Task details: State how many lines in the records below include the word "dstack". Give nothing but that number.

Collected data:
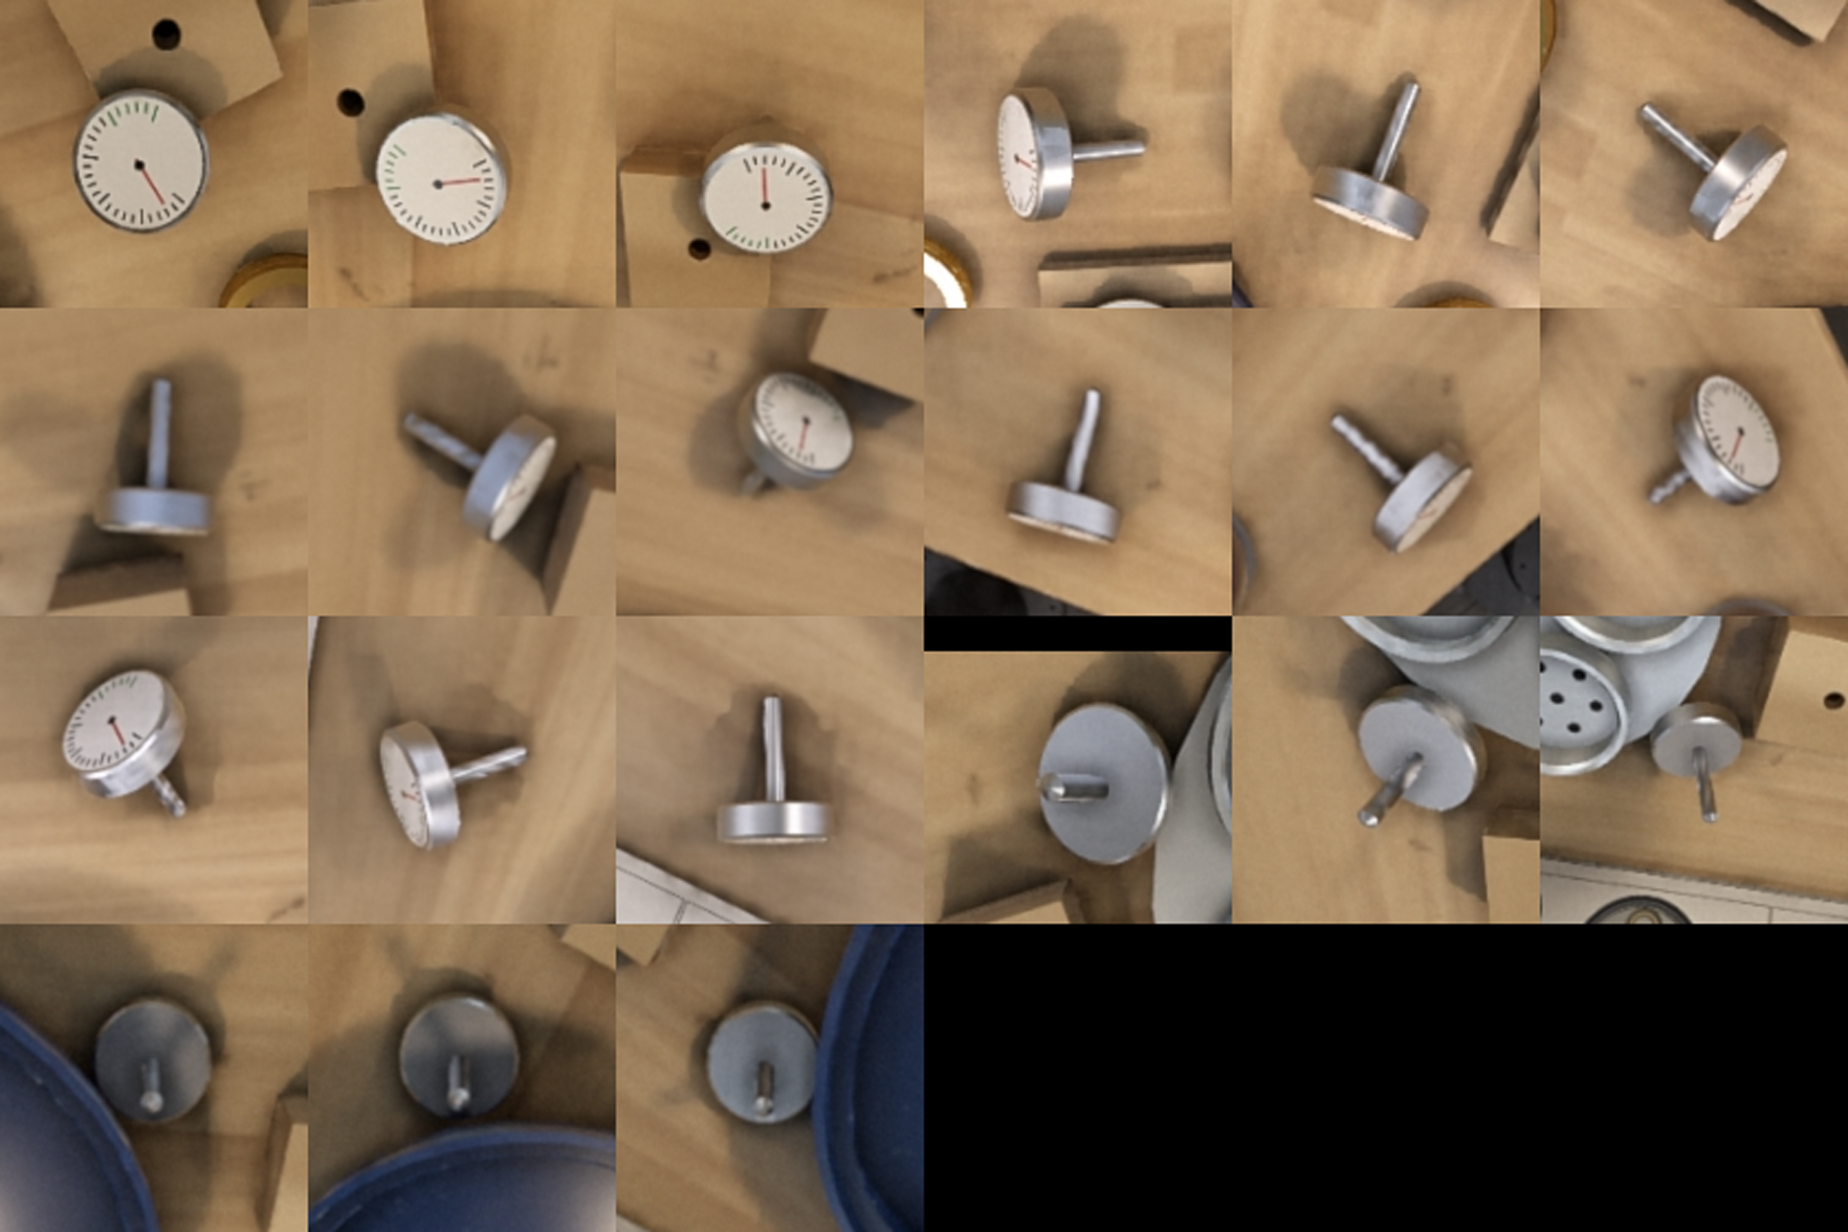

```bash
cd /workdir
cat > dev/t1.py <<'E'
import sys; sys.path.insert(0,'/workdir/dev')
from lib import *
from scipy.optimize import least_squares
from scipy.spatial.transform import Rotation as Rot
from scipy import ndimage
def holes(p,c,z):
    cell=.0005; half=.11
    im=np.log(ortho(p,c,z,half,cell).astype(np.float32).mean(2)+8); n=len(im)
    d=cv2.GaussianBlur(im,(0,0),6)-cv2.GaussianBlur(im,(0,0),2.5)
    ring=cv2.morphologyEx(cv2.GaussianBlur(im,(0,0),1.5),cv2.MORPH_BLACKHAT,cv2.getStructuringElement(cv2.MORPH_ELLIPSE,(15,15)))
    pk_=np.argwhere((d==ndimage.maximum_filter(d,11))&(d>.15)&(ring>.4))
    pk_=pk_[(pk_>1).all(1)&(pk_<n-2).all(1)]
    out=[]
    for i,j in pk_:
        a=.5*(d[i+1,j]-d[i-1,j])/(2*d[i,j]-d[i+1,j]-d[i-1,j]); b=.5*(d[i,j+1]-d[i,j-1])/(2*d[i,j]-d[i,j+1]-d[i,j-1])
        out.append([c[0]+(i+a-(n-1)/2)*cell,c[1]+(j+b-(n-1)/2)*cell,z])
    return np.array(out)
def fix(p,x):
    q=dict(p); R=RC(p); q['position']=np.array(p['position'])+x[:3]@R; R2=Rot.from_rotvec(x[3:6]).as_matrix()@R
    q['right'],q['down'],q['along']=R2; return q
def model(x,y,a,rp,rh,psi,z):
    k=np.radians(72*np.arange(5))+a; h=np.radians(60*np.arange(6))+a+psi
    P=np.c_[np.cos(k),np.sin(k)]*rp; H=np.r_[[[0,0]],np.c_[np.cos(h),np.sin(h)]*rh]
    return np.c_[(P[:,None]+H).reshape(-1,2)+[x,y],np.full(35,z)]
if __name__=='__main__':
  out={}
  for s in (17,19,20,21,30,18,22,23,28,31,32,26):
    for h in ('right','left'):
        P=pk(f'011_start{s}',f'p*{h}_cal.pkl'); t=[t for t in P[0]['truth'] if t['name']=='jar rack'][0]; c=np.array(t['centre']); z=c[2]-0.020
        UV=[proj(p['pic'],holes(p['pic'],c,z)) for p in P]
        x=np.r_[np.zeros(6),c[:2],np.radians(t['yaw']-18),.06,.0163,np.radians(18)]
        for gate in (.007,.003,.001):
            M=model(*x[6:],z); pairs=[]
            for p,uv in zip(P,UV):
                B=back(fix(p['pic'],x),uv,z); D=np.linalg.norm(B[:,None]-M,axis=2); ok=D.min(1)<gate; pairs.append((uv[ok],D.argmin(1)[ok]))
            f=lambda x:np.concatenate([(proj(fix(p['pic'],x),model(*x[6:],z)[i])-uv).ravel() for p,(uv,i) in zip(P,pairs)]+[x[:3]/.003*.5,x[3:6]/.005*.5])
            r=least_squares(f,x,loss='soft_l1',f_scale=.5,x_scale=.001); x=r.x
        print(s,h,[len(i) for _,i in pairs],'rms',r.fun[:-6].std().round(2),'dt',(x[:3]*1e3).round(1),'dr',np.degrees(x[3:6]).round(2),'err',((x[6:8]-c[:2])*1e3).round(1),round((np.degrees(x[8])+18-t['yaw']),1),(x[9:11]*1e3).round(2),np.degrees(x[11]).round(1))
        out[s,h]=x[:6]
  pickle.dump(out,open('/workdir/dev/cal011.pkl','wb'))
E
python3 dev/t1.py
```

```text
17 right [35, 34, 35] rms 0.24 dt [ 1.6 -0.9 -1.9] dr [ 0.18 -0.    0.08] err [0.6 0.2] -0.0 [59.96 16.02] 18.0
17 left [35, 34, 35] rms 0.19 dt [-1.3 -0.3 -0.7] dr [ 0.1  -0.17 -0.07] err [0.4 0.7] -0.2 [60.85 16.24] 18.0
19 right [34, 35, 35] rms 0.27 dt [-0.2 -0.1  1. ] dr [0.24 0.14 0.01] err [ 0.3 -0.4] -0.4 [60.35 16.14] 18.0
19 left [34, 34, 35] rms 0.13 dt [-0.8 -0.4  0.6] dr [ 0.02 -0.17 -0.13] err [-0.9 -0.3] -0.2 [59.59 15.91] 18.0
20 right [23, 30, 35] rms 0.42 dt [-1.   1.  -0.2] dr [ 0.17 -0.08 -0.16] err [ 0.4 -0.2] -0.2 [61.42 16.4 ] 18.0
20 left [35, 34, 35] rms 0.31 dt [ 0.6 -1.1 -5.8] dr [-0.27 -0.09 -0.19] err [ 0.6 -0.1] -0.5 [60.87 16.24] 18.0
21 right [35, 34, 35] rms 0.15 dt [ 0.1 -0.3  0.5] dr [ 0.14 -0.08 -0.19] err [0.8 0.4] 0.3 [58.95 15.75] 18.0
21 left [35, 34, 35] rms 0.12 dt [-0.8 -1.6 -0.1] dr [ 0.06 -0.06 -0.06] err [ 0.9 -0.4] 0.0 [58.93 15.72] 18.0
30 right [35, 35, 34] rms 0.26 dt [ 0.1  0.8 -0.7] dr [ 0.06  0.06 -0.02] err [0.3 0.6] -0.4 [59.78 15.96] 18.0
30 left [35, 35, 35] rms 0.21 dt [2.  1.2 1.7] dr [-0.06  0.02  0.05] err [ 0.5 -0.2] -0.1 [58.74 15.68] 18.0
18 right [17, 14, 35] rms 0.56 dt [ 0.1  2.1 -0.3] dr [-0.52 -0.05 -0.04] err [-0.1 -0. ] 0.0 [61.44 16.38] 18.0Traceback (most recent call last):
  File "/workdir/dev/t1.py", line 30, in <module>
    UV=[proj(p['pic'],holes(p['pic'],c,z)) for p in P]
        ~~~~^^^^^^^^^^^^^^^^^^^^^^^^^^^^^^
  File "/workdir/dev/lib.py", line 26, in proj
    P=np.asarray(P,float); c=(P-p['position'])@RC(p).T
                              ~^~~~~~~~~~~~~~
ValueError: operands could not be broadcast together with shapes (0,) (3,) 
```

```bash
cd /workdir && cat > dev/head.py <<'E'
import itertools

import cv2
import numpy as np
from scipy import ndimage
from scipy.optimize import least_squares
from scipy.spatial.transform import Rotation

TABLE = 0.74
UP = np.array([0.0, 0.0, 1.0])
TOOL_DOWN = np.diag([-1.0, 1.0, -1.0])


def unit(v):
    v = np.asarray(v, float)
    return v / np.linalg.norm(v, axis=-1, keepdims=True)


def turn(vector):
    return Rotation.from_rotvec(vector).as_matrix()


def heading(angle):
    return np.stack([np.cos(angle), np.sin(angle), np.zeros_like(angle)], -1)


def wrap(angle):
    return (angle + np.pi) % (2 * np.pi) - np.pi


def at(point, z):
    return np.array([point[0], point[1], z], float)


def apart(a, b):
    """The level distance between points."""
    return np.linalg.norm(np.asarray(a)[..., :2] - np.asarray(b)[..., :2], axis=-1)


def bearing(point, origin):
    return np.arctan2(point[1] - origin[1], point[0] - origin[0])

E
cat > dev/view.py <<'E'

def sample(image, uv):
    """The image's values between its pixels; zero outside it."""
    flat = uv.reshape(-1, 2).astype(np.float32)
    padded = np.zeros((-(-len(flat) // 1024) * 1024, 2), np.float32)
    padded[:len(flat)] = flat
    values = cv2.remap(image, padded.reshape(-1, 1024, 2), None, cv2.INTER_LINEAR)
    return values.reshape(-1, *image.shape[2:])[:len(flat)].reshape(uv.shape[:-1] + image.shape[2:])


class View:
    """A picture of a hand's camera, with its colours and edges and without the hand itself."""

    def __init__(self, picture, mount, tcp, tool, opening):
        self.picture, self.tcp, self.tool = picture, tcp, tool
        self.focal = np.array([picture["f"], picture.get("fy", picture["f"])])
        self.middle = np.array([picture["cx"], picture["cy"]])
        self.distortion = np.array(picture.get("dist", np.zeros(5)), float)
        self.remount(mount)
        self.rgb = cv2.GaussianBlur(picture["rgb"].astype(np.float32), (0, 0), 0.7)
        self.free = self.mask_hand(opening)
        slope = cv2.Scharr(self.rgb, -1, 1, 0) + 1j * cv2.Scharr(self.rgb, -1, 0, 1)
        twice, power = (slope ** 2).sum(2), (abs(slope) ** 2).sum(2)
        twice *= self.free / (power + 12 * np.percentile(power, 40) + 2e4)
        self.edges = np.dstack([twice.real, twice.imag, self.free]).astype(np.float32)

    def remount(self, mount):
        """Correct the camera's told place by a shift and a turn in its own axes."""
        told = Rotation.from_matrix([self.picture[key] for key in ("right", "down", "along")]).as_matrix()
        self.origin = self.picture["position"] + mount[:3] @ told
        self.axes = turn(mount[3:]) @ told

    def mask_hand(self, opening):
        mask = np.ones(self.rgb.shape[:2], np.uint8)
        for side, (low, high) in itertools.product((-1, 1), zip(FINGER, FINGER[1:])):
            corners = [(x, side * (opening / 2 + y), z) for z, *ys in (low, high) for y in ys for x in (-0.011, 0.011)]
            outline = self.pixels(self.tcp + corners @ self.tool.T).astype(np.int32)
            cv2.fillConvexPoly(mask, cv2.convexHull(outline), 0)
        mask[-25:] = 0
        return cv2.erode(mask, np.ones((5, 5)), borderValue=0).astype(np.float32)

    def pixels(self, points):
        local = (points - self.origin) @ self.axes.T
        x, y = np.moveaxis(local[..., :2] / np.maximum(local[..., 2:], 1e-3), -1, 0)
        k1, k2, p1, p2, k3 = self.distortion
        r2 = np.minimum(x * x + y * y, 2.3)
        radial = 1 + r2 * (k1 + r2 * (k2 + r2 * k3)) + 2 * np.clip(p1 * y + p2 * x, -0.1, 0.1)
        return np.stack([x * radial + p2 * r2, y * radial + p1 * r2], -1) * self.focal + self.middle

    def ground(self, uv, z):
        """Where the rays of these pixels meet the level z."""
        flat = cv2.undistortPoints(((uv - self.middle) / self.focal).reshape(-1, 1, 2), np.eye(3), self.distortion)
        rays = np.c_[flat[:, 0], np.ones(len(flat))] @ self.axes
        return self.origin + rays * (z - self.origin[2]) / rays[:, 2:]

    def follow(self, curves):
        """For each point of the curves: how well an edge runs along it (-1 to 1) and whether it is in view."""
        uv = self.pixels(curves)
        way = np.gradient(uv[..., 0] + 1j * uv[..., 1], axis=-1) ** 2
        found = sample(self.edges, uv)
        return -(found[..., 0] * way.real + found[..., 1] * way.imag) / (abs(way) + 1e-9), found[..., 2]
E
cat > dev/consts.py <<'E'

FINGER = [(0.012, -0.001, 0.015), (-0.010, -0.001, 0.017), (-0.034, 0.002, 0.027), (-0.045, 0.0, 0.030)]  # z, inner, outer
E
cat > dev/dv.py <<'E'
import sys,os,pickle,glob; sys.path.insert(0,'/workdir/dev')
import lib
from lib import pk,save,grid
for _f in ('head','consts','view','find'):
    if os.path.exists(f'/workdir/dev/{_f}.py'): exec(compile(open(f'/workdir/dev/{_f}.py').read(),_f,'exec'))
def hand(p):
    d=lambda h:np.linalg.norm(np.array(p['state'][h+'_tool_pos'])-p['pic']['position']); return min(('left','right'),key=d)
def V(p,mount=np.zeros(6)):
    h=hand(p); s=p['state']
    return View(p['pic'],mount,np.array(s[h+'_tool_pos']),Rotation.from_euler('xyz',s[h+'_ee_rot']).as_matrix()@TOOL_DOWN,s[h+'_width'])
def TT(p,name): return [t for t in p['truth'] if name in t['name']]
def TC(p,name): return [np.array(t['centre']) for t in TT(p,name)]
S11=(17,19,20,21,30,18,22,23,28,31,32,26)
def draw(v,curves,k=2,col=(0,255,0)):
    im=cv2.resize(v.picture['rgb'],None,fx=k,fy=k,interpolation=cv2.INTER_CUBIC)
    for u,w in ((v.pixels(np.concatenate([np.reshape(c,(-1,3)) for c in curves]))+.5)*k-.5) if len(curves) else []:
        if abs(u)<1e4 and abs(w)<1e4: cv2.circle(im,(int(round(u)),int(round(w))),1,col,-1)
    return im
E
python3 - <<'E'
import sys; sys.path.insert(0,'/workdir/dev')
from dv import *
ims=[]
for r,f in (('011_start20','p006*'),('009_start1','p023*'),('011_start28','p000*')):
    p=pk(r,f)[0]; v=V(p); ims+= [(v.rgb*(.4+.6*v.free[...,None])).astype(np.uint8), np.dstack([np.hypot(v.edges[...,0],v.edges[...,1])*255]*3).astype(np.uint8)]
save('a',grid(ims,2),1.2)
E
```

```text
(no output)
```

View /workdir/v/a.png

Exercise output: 2